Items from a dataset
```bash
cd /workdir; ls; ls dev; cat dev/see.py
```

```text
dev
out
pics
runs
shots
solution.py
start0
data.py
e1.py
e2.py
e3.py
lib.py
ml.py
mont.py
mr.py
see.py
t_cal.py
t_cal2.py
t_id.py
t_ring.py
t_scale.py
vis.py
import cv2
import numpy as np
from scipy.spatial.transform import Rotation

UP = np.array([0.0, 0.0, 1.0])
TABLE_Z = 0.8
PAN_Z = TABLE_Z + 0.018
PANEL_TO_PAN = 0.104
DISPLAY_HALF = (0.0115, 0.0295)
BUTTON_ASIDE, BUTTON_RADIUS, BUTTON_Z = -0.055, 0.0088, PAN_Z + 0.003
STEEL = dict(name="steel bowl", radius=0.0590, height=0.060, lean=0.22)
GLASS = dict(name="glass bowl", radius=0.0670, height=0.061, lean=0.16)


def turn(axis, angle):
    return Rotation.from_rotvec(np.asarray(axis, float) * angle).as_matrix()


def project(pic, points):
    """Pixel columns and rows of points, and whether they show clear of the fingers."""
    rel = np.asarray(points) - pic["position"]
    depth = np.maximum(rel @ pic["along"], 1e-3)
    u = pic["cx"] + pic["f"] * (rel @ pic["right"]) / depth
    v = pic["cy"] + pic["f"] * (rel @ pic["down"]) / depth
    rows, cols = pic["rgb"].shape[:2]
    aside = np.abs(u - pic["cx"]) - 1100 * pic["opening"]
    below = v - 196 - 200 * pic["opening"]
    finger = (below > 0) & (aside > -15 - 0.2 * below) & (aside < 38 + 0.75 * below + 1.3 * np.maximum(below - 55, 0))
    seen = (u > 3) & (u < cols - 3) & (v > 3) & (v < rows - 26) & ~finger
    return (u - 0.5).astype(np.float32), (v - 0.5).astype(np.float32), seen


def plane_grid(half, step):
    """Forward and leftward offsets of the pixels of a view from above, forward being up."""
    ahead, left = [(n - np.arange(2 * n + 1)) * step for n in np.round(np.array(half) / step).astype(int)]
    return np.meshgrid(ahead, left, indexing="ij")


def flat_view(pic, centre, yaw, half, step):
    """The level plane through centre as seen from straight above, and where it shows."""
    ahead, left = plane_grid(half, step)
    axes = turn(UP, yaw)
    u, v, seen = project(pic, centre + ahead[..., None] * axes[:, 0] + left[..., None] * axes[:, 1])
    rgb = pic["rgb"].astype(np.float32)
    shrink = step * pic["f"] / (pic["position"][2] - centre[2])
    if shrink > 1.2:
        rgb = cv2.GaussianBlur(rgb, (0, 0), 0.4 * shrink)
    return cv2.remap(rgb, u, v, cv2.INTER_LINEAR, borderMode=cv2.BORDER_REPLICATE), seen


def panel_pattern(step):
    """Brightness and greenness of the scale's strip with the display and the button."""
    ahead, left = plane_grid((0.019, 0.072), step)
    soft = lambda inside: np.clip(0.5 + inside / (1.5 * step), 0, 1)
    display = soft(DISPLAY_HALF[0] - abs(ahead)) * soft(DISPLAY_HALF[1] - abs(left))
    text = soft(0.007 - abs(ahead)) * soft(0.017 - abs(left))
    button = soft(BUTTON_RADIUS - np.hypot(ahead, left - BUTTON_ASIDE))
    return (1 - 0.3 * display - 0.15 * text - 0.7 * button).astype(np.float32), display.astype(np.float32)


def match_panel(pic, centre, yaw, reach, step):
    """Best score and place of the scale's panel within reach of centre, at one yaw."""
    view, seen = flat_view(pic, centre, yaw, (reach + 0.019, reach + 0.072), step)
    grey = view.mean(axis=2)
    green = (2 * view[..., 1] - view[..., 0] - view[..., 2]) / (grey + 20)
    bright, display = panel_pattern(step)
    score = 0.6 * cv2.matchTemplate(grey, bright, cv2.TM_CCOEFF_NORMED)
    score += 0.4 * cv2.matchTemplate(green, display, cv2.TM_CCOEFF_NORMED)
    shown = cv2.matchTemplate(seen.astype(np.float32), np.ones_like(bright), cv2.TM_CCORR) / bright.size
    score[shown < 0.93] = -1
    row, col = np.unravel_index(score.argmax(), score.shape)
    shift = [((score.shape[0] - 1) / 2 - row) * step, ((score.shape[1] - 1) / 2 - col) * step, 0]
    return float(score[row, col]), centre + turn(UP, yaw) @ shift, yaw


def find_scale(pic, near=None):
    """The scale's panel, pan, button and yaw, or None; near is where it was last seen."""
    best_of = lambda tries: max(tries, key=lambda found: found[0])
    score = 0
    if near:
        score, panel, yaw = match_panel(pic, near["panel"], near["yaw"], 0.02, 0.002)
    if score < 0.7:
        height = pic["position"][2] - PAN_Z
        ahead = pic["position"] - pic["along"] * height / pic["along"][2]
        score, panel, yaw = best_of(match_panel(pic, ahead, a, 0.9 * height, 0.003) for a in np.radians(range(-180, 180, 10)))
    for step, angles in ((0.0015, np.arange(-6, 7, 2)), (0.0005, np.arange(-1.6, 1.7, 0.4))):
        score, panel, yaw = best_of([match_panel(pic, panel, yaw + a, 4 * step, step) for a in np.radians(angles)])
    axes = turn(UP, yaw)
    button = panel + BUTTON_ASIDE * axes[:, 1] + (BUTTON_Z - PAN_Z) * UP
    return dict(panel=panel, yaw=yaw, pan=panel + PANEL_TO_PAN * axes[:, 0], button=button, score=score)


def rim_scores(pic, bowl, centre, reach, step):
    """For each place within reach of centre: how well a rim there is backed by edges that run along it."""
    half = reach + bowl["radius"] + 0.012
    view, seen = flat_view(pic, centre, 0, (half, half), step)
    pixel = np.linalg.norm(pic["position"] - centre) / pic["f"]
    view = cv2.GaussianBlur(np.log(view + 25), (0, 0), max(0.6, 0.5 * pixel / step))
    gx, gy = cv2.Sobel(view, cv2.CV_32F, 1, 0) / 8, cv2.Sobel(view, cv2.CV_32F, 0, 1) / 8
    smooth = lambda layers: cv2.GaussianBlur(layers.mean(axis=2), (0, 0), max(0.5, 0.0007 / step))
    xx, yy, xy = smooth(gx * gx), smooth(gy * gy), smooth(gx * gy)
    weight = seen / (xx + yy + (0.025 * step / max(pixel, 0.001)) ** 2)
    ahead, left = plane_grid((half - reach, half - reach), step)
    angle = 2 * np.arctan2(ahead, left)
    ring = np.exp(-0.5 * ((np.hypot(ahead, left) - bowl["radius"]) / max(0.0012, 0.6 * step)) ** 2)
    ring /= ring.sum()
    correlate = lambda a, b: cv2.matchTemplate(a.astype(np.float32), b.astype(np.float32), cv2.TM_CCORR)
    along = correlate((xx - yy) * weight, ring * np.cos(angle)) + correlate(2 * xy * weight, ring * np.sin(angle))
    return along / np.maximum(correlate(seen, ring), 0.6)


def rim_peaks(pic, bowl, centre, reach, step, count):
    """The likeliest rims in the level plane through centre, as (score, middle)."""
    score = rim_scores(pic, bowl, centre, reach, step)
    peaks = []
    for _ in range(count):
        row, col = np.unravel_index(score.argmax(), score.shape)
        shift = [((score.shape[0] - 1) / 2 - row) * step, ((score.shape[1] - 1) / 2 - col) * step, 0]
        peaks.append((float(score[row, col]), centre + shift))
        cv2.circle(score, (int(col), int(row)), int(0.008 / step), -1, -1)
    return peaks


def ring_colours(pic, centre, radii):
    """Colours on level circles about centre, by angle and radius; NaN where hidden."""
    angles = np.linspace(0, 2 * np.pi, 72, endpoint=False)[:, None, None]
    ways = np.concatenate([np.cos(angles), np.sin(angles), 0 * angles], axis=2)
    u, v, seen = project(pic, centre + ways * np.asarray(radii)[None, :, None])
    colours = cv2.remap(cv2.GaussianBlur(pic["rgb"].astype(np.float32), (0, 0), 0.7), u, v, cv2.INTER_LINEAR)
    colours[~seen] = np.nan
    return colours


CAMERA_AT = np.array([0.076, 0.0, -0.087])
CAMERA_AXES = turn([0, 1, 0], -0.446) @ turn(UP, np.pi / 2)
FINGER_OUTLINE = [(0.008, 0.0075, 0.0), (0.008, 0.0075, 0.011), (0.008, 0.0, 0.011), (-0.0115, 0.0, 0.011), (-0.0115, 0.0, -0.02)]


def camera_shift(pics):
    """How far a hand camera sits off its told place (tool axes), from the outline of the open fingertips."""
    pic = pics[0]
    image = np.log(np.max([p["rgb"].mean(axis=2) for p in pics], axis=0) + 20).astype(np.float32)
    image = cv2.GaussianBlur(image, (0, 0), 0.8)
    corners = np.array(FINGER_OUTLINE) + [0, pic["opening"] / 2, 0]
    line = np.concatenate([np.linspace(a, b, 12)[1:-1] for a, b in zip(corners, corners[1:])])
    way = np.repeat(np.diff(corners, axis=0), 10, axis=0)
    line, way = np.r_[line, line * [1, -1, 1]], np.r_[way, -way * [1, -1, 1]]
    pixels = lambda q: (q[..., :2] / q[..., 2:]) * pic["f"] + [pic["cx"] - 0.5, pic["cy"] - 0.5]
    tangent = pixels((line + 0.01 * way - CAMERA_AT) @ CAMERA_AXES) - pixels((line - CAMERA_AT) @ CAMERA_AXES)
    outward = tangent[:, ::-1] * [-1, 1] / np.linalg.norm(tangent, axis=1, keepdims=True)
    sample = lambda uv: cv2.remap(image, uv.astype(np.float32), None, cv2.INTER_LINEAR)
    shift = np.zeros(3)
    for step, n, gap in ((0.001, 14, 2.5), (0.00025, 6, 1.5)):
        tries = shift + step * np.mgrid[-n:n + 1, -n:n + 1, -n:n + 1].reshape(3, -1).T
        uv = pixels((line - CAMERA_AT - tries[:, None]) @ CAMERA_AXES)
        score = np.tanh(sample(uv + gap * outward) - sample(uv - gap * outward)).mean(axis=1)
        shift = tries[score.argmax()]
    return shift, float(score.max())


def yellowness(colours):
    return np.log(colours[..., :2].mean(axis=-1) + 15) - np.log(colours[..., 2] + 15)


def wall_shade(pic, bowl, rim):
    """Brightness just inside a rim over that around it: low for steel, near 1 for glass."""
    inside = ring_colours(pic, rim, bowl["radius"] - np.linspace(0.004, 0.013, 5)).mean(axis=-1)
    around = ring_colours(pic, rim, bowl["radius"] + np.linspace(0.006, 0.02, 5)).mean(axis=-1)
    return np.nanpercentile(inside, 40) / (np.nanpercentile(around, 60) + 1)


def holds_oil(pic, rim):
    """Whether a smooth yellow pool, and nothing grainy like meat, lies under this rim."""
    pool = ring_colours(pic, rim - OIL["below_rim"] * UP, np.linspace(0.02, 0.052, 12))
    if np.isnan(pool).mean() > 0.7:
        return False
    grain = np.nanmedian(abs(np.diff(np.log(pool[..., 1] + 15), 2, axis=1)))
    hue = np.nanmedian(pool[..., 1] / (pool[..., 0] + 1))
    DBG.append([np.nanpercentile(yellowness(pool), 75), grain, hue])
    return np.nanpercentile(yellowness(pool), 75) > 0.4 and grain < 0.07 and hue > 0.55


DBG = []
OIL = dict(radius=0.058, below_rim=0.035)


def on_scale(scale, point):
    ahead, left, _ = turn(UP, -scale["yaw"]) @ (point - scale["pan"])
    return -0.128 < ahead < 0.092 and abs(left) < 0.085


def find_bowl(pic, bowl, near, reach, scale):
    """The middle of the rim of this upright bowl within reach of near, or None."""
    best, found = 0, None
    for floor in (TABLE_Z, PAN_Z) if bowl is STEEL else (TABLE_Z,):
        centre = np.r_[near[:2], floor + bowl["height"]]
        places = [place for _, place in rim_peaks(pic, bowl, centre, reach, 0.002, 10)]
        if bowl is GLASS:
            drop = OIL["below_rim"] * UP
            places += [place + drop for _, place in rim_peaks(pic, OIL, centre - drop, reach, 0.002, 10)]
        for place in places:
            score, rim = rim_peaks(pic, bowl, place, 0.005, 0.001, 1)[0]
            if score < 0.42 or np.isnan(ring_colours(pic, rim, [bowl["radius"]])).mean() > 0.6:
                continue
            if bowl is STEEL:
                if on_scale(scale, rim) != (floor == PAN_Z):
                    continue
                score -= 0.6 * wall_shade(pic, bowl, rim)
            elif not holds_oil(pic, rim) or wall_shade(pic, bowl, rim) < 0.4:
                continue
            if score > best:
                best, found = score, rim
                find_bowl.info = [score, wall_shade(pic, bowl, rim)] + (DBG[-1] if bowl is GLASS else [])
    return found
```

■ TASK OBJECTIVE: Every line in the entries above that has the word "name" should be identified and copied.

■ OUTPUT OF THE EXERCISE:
STEEL = dict(name="steel bowl", radius=0.0590, height=0.060, lean=0.22)
GLASS = dict(name="glass bowl", radius=0.0670, height=0.061, lean=0.16)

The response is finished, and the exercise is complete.